Feb. 9th was the 60th anniversary of the Beatles appearing on the Ed Sullivan Show, leading me to muse on what other momentous cultural (as opposed to political and international) events American society has shared in caring about and observing since. There haven’t been many. I remember that the first Super Bowl, when the AFL and the NFL agreed on a championship game between the upstart rebel league and the establishment attracted such intense interest and coverage (two networks covered the game—when has that happened since?) which was a wipe-out by the NFL’s Green Bay Packers. I didn’t know any families that didn’t watch that first one. Once upon a time, everybody tuned in to the Academy Awards: it was a unifying ritual, but no more. It is disturbing to think that there can’t be a unifying cultural event in the U.S. today, but I’m coming to that depressing conclusion.

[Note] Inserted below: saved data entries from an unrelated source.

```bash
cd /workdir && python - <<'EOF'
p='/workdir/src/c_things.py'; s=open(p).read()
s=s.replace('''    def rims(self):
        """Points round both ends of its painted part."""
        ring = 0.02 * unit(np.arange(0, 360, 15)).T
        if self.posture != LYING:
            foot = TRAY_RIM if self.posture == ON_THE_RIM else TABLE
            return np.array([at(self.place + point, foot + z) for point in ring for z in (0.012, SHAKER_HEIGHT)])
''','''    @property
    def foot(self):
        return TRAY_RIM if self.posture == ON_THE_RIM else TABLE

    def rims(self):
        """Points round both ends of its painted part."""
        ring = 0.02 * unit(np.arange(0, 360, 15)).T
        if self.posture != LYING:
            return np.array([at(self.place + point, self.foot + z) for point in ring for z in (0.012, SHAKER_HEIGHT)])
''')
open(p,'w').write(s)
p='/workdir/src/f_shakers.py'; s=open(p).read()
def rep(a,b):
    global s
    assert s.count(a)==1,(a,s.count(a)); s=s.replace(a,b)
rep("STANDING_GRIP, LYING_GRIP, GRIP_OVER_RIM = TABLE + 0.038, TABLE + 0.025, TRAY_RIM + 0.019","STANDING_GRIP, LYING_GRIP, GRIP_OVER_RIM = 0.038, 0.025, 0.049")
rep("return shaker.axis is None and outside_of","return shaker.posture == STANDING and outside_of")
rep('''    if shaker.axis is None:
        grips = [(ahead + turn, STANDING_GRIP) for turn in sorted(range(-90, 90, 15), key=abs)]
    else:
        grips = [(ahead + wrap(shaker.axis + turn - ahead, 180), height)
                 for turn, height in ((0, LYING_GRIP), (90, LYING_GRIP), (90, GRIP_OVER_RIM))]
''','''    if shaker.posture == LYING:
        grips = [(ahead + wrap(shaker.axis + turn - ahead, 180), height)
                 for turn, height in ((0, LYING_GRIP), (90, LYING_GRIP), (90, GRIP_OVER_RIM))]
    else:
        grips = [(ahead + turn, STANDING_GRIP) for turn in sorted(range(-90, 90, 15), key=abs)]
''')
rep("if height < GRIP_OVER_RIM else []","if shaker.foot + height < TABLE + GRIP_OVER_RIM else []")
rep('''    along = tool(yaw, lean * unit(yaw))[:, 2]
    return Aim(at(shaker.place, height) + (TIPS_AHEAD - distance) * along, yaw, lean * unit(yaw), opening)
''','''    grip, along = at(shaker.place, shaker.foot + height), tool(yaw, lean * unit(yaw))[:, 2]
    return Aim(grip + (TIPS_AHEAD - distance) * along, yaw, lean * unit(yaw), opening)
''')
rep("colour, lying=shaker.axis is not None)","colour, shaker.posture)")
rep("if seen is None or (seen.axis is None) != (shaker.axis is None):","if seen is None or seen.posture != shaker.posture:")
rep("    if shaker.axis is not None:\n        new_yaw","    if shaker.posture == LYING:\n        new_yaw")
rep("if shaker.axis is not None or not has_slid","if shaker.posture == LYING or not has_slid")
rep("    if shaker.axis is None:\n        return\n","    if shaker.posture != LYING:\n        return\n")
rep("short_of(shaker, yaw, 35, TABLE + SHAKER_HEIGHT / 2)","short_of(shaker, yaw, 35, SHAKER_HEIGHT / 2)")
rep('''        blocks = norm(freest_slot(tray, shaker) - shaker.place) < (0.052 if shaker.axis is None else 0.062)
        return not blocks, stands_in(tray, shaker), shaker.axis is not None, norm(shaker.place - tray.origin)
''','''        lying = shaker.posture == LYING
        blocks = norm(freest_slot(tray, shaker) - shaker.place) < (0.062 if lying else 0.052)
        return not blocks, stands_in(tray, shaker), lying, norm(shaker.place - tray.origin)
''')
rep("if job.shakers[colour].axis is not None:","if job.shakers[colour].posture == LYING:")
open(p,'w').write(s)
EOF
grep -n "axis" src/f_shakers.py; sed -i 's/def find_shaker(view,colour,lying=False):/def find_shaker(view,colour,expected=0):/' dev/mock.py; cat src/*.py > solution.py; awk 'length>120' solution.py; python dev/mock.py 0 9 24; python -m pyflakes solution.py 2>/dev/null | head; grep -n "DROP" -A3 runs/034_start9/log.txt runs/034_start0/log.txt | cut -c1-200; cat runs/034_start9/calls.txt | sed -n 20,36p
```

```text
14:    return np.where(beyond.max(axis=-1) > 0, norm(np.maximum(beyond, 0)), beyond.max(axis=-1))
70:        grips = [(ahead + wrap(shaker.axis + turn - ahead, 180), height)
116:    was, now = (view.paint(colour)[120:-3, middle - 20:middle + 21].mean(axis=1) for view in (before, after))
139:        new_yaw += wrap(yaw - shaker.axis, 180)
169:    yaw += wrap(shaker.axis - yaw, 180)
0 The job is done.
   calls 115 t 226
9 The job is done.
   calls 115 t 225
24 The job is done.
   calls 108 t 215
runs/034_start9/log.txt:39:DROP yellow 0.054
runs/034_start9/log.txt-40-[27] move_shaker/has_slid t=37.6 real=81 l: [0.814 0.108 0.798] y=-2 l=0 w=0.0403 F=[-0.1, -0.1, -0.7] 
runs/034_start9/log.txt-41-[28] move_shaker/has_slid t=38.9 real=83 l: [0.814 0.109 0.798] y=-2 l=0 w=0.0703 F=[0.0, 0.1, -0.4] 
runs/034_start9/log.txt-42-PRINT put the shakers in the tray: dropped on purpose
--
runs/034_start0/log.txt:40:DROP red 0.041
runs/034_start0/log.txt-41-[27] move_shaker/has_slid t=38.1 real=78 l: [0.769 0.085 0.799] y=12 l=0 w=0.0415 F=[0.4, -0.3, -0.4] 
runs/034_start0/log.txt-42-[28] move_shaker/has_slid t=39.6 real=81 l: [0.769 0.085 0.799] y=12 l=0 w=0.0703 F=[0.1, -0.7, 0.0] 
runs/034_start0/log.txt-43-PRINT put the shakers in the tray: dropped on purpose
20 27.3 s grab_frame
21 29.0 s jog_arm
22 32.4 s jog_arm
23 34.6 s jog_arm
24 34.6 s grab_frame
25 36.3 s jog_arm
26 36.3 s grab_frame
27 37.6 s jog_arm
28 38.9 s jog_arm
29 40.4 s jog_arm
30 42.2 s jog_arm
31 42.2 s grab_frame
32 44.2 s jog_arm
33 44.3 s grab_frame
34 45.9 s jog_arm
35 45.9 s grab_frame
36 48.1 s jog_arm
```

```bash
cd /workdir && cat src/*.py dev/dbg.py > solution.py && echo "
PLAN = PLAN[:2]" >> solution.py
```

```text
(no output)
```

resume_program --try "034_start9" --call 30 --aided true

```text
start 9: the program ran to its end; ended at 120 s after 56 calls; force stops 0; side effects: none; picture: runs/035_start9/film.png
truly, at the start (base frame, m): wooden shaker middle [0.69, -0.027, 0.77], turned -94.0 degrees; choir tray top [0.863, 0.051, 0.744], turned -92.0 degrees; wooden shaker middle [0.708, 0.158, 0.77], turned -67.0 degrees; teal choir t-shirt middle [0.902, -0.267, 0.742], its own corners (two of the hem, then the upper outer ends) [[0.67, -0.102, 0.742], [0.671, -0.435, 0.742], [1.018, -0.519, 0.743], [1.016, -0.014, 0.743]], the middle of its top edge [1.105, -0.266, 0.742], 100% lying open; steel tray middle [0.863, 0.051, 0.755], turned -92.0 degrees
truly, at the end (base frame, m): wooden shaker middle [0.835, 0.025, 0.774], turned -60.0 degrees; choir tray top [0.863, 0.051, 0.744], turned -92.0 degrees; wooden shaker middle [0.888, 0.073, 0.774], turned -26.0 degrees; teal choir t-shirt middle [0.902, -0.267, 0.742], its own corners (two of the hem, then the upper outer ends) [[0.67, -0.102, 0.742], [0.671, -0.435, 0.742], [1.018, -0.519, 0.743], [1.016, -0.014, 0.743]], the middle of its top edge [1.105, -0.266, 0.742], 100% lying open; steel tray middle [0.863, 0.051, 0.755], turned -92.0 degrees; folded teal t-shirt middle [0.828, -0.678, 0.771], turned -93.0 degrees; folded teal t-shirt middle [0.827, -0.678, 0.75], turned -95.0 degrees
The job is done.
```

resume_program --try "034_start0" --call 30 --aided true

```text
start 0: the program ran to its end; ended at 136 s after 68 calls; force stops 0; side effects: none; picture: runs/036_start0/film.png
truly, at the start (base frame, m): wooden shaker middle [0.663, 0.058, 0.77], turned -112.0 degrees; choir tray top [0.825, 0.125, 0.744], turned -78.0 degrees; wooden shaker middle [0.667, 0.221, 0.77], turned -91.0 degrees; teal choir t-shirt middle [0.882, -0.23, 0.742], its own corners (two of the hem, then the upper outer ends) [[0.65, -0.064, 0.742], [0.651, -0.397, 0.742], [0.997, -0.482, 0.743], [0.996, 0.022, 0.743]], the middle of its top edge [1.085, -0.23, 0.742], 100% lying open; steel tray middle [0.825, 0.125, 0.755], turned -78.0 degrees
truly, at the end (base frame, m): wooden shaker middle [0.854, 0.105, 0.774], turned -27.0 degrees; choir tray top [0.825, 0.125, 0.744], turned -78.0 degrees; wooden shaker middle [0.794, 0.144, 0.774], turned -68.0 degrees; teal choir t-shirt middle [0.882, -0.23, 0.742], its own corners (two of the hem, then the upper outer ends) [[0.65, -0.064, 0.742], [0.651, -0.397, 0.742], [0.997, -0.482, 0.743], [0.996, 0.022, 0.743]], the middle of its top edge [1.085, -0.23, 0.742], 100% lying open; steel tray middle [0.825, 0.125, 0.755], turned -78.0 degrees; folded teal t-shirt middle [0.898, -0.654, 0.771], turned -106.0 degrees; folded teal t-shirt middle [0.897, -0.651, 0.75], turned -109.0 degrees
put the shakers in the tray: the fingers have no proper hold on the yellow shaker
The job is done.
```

Meanwhile, I hope you are boycotting the annual hoop-de-doo by the evil NFL, which happily kills its player for profit. This NFL season I didn’t catch a second of a single game, and wrote less about the cynical, ethics-free league than I have in years. The most recently discussed incident when an NFL head coach was pilloried for trying to inspire his players by extolling the teamwork of the plane hijackers who brought down the Twin Towers and bombed the Pentagon. I didn’t write about, but should have, a study from almost exactly a year ago that found chronic traumatic encephalopathy (CTE) in the brains of 345 former NFL players among 376 former players studied. That’s 91.7% compared to the normal incidence of CTE in the general public, which is in the vicinity of .4% I didn’t write about it because, as far as I can tell, none of the sources, ethics and news, that I usually check for ethics stories bothered to treat the study as newsworthy. I assume that’s because they chose not to issue a buzzkill on Super Bowl week.

Think about that for a while, assuming that you haven’t played professional football and can think.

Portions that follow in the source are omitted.